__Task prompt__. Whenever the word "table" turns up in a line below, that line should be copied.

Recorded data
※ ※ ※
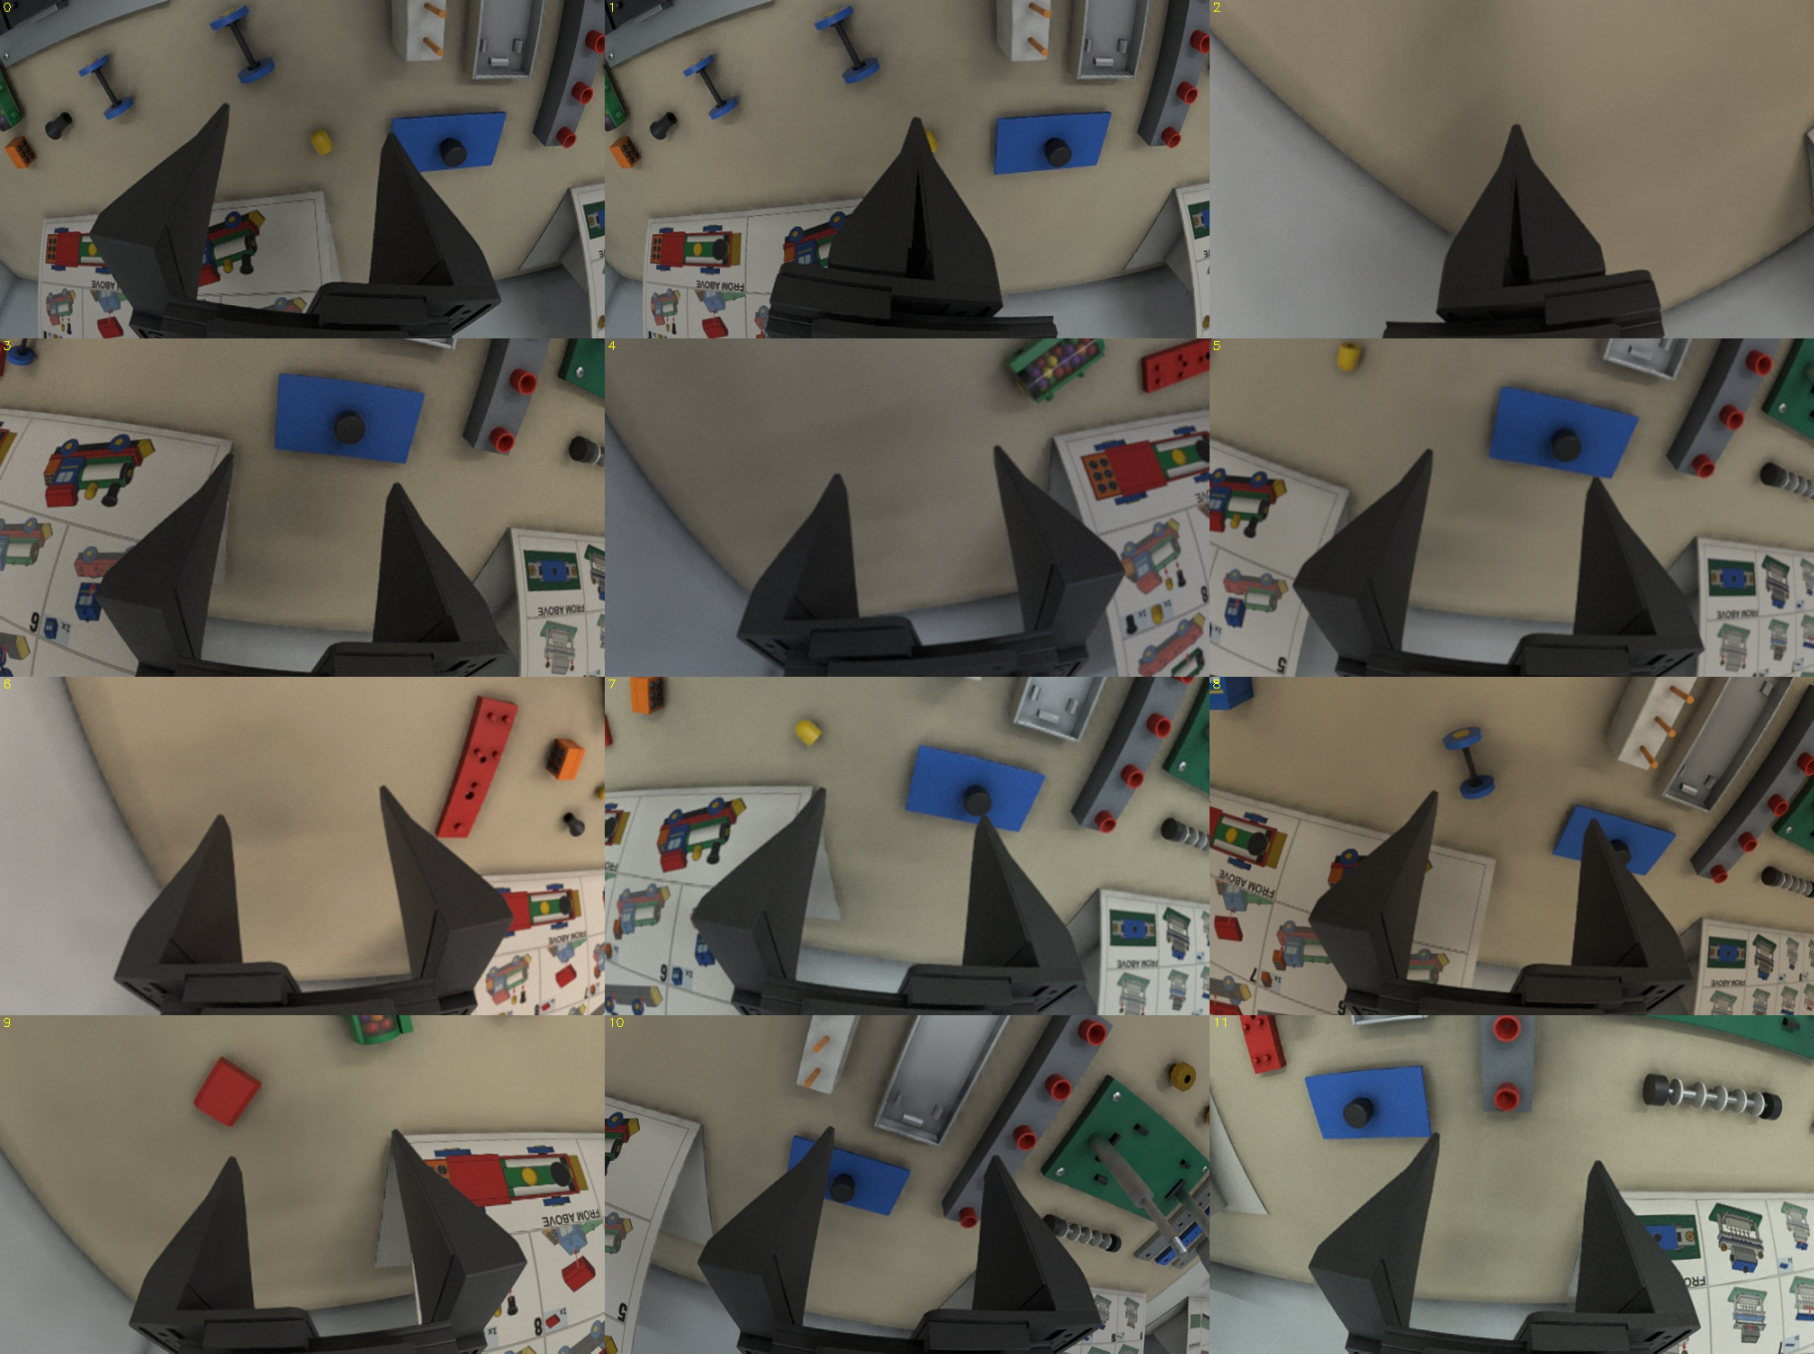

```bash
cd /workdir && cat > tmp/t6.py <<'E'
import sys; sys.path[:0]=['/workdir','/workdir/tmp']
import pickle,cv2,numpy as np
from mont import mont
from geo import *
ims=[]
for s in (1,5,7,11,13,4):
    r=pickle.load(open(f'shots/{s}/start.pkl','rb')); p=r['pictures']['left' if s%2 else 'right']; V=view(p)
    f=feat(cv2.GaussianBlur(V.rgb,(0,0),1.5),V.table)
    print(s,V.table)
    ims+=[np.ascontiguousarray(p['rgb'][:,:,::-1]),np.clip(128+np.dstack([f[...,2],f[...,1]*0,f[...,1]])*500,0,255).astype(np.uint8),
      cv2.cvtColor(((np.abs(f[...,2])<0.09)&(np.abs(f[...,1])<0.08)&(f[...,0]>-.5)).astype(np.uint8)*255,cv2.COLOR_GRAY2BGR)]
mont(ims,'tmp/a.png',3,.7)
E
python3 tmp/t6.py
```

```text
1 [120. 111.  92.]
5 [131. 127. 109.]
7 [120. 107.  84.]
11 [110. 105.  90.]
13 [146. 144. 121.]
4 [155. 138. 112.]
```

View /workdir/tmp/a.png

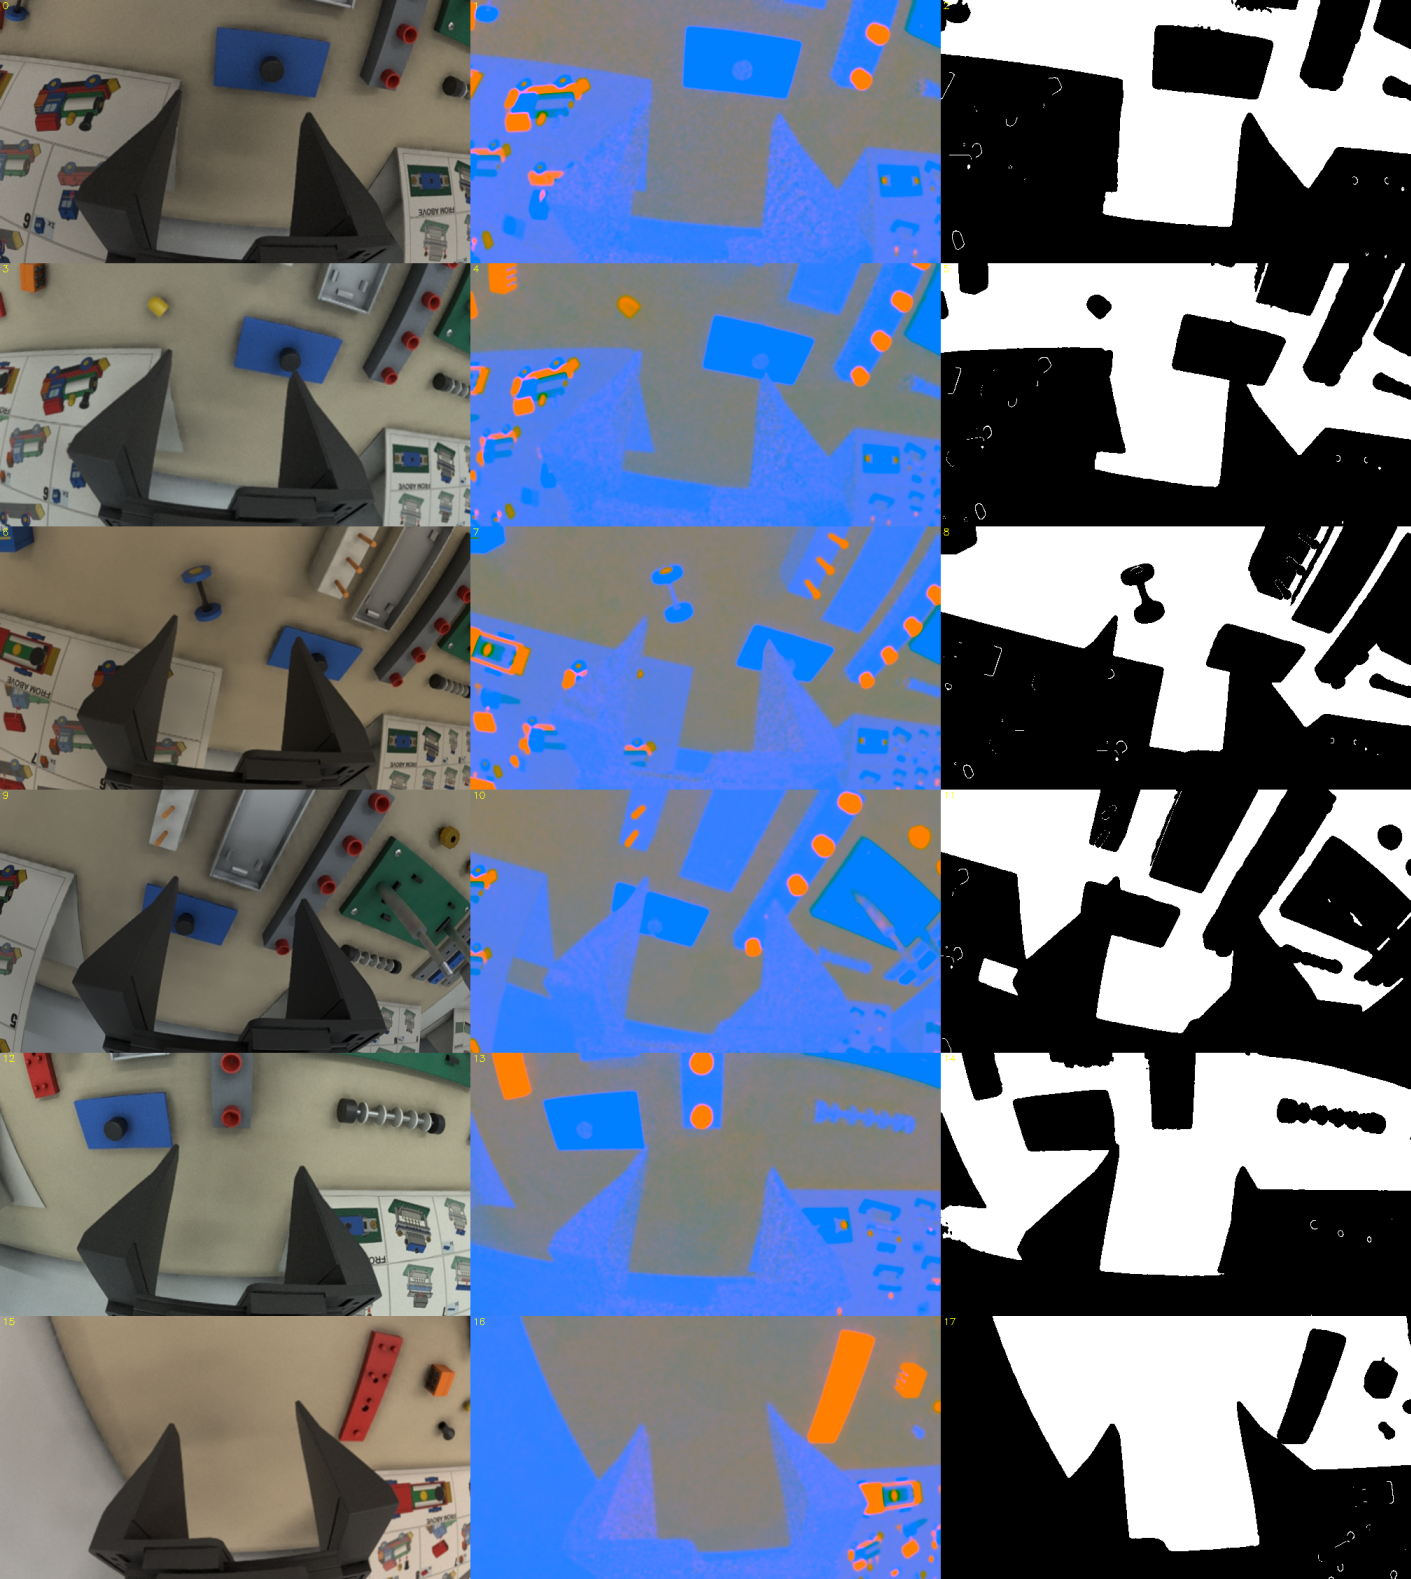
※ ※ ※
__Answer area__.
    f=feat(cv2.GaussianBlur(V.rgb,(0,0),1.5),V.table)
    print(s,V.table)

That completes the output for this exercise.